When the new constitution finally passed the assembly--it still has to be ratified by a two-thirds majority in a national referendum--the session was boycotted by delegates from the right-wing parties.
This time, the MAS stood its ground and refused to let the right close down the assembly. But the cost included four deaths during street clashes between the left and right in downtown Sucre, Bolivia's historical capital, where the assembly was held. Further violent demonstrations led by the right wing succeeded in forcing the final sessions of the assembly to move out of the center of Sucre, and to a barracks at a nearby military base.
How significant the new constitution will prove to be is still a huge question.
Some provisions represent important reforms. The draft constitution gives the state more control over natural resources and the economy, expands departmental and indigenous autonomy, and recognizes to a greater extent the procedures and decisions of indigenous justice systems.
At the same time, however, the document allows for a mixed economy in which private, public and communal forms of property are all protected.
For many on the left, the new constitution doesn't go far enough, especially on the questions of land reform and state control over natural resources. And the right's boycott of the approval session shows that it has rejected the entire package.
In the final weeks of the assembly, public debate and mobilizations seemed to focus on the symbolic but practically meaningless issue of whether La Paz or Sucre should be the nation's capital--a debate in which the right wing supports Sucre as a rebuff to "Andean" and "indigenous" La Paz.
Luis Gómez, the main political commentator for the newly launched Web site Ukhampacha Bolivia, expressed the radical left's disillusionment with the assembly and its outcome: "Bolivia's struggle was reduced to this: the capital's location and the defense of a building in which 255 non-functional delegates would session with the grand result of never agreeing on anything."
AFTER THE MAS and its allies passed the new constitution, leaders of the four secessionist departments in the East--Beni, Pando, Santa Cruz and Tarija--held public ceremonies to symbolically toss the draft into the garbage.
This act proved tame in comparison to the list of aggressions and provocations engaged in by the right over the past year.
Better organized and bolder than a year ago, Bolivia's right wing has employed a range of tactics aimed at thwarting Morales' progressive agenda, including boycotting the constituent assembly and also proclaiming its own autonomy statute for the eastern departments.
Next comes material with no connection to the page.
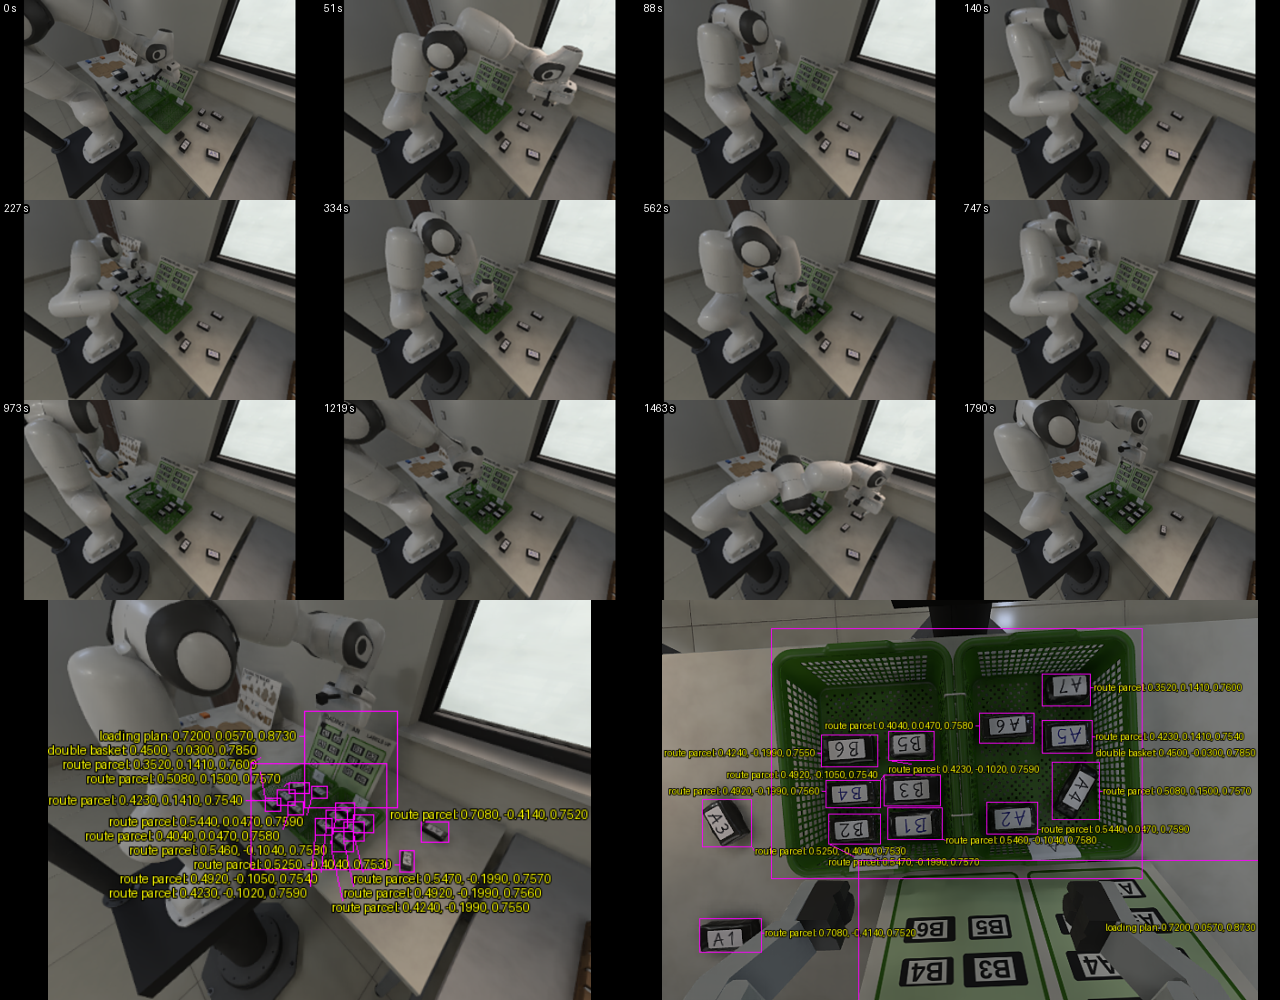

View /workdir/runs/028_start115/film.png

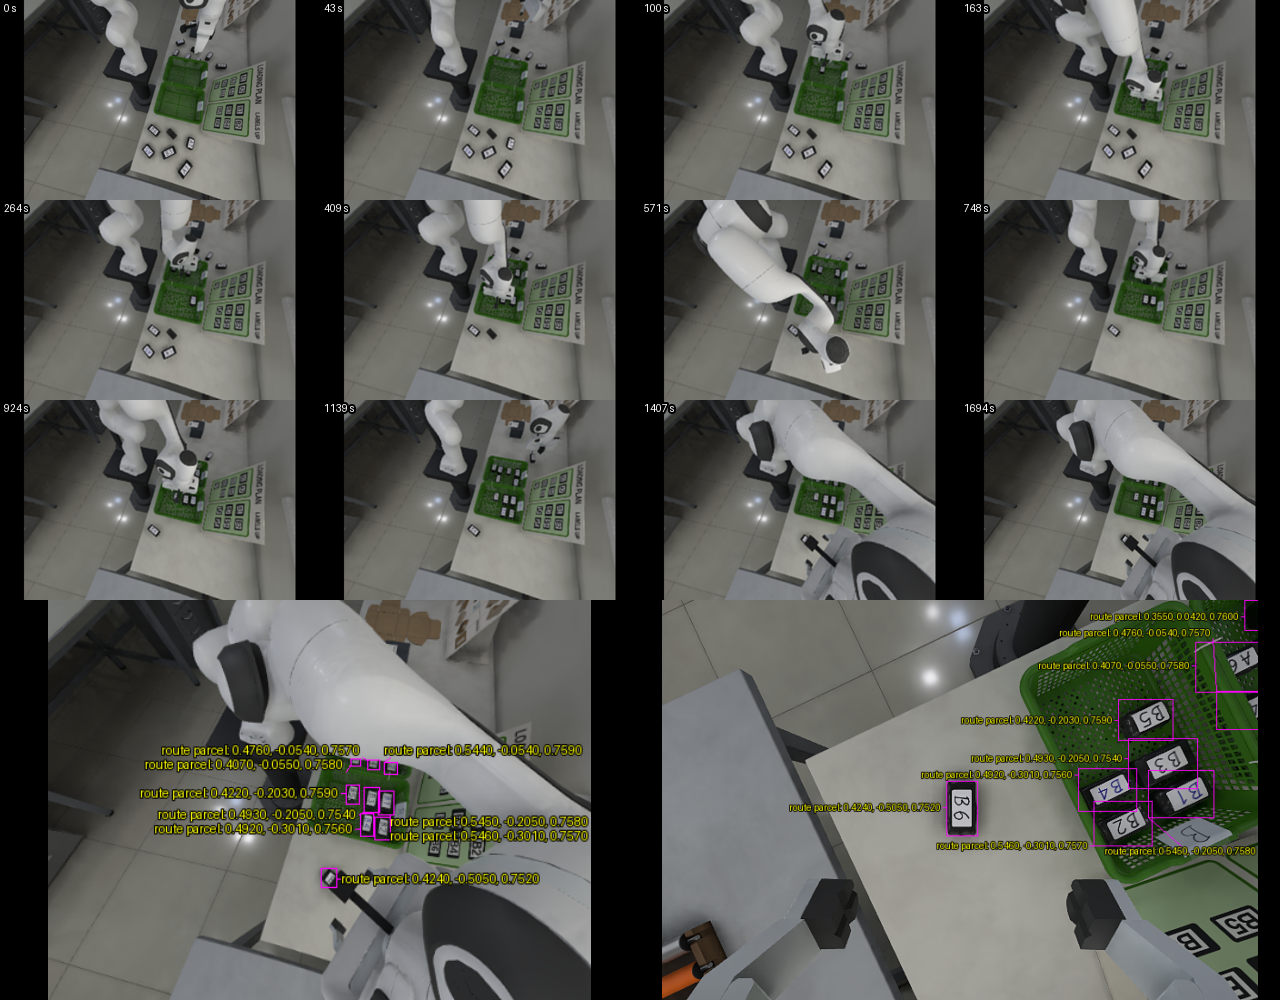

Importantly, the right sought to marshal middle-class protesters side by side with proto-fascist youth groups in an effort to establish control over public spaces and city streets.
One of the most dramatic incidents occurred at the beginning of last year in Cochabamba--the city at the heart of the Water War--when it became the scene of what many consider a fascist-style backlash against Morales.
The Bolivian Senate had passed an agrarian reform bill in late November 2006 that inflamed large landowners and the business elite across the country. The right countered in mid-December with a series of demonstrations, held mainly in the eastern departments, in which speakers refused to recognize the eventual draft constitution if it didn't include wide-ranging autonomy for departmental governors, including the power to shape and implement agrarian policy.
The largest of these demonstrations took place in Santa Cruz on December 15 and drew more than 500,000 people. The governor of the department of Cochabamba, right-winger Manfred Reyes Villa, announced his support for Santa Cruz's independence that same day.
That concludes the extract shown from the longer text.